За пять или шесть месяцев до того времени, с какого началось наше повествование, кардинал пригласил в свой кабинет (мы уже говорили об этом) дочь и сына мессира Жоли де Флёри. Вначале они, следуя советам отца, отрицали существование листка, но затем, вынуждаемые вопросами кардинала, недолго посовещавшись, кончили тем, что рассказали ему все.
Однако они не имели ни малейшего понятия, кем были два таинственных визитера, которые, по всей вероятности, явились потребовать у их отца эту важную бумагу и унесли ее с собой.
И вот полгода спустя серьезная опасность, угрожавшая кардиналу, заставила его предпринять новые поиски.
Нам уже известно, что ему нужна была эта бумага больше чем когда-либо — дополнение к зданию, возводимому им, чтобы укрыться от ударов Марии Медичи. И больше чем когда-либо он отчаивался ее найти.
Однако, как говорил отец Жозеф, Провидение до сих пор так много делало для кардинала, что можно было надеяться: оно не остановится на этом благом пути.
Пока же в качестве второстепенного доказательства надо было добыть то письмо, что г-жа де Коэтман написала королю и передала Сюлли через посредство мадемуазель де Гурне: тот либо его сохранил, либо вернул мадемуазель де Гурне.
Впрочем, узнать это было проще простого. Старый министр — вернее, старый друг Генриха IV — по-прежнему жил летом в своем замке Вильбон, а зимой в своем особняке на улице Сент-Антуан, между Королевской улицей и улицей Эгу-Сент-Катрин. Уверяли, что, следуя многолетней привычке работать, он неизменно находился в своем кабинете с пяти часов утра. Сейчас было четыре.
Ровно в половине шестого, заехав в свой дом на Королевской площади, чтобы взять шляпу и дать приказ предупредить своего шута Буаробера, что ему нужно переговорить с ним до полудня, кардинал стучал в дверь особняка Сюлли. Ему открыл швейцар, одетый по моде прошлого царствования, которое начали называть царствованием Великого короля.
Воспользуемся визитом, который Ришелье наносит Сюлли — министру, недооцененному будущим, министру, несколько переоцененному прошлым, — чтобы представить нашим читателям одну из самых любопытных личностей конца XVI и начала XVII века; личность, весьма плохо понятую и, главное, весьма плохо изображенную историками: они ограничились взглядом анфас, то есть с парадной стороны, хотя следовало обойти кругом и изучить человека в различных аспектах.
Максимилиану де Бетюну, герцогу де Сюлли, в описываемое нами время было шестьдесят восемь лет; у него были необычные претензии по поводу своего происхождения.

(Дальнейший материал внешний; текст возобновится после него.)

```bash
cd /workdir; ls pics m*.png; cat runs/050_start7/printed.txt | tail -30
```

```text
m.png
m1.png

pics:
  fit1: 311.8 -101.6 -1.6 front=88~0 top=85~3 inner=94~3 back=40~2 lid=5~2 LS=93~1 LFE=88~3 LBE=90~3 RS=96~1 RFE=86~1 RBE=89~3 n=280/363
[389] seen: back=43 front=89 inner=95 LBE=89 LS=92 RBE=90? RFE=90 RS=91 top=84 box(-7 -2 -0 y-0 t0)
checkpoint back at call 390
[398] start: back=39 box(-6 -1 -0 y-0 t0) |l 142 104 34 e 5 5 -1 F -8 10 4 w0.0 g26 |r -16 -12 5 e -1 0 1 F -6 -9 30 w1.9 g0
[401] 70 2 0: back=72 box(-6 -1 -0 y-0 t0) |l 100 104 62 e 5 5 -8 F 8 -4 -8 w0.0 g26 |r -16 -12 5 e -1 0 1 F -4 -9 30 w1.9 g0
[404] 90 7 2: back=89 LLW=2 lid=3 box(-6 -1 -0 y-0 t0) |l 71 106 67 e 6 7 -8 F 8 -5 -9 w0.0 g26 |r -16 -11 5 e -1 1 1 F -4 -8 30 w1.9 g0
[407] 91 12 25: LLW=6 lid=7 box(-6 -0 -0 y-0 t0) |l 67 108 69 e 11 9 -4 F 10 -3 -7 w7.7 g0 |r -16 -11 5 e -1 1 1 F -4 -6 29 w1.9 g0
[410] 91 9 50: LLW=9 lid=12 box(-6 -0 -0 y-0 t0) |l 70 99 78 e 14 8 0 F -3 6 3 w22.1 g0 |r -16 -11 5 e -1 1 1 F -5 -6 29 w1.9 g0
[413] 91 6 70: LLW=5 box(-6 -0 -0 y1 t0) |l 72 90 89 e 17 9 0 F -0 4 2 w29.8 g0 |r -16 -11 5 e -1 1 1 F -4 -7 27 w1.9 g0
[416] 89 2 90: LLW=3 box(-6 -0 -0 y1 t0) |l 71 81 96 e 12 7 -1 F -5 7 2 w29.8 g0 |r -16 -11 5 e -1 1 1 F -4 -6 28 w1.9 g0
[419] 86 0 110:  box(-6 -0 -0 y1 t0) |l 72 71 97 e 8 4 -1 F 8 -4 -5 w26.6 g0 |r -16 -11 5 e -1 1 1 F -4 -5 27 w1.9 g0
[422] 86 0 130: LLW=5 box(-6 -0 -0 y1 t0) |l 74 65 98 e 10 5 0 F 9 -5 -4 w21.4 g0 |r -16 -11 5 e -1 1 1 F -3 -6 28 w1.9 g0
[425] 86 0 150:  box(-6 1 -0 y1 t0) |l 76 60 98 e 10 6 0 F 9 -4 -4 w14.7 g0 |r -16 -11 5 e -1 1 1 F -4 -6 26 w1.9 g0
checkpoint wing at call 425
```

Вместо того чтобы, как делали его отец и дед, выводить свою родословную от фландрских графов де Бетюн, он сочинил себе генеалогическое древо; согласно ему, он происходил от некоего шотландца по имени Бетен; это давало ему право в письмах к архиепископу Глазго называть того «мой кузен». Была у него и другая мания: уверять, что он в родстве с домом де Гизов через семейство де Куси — это делало его родственником австрийского императора и испанского короля.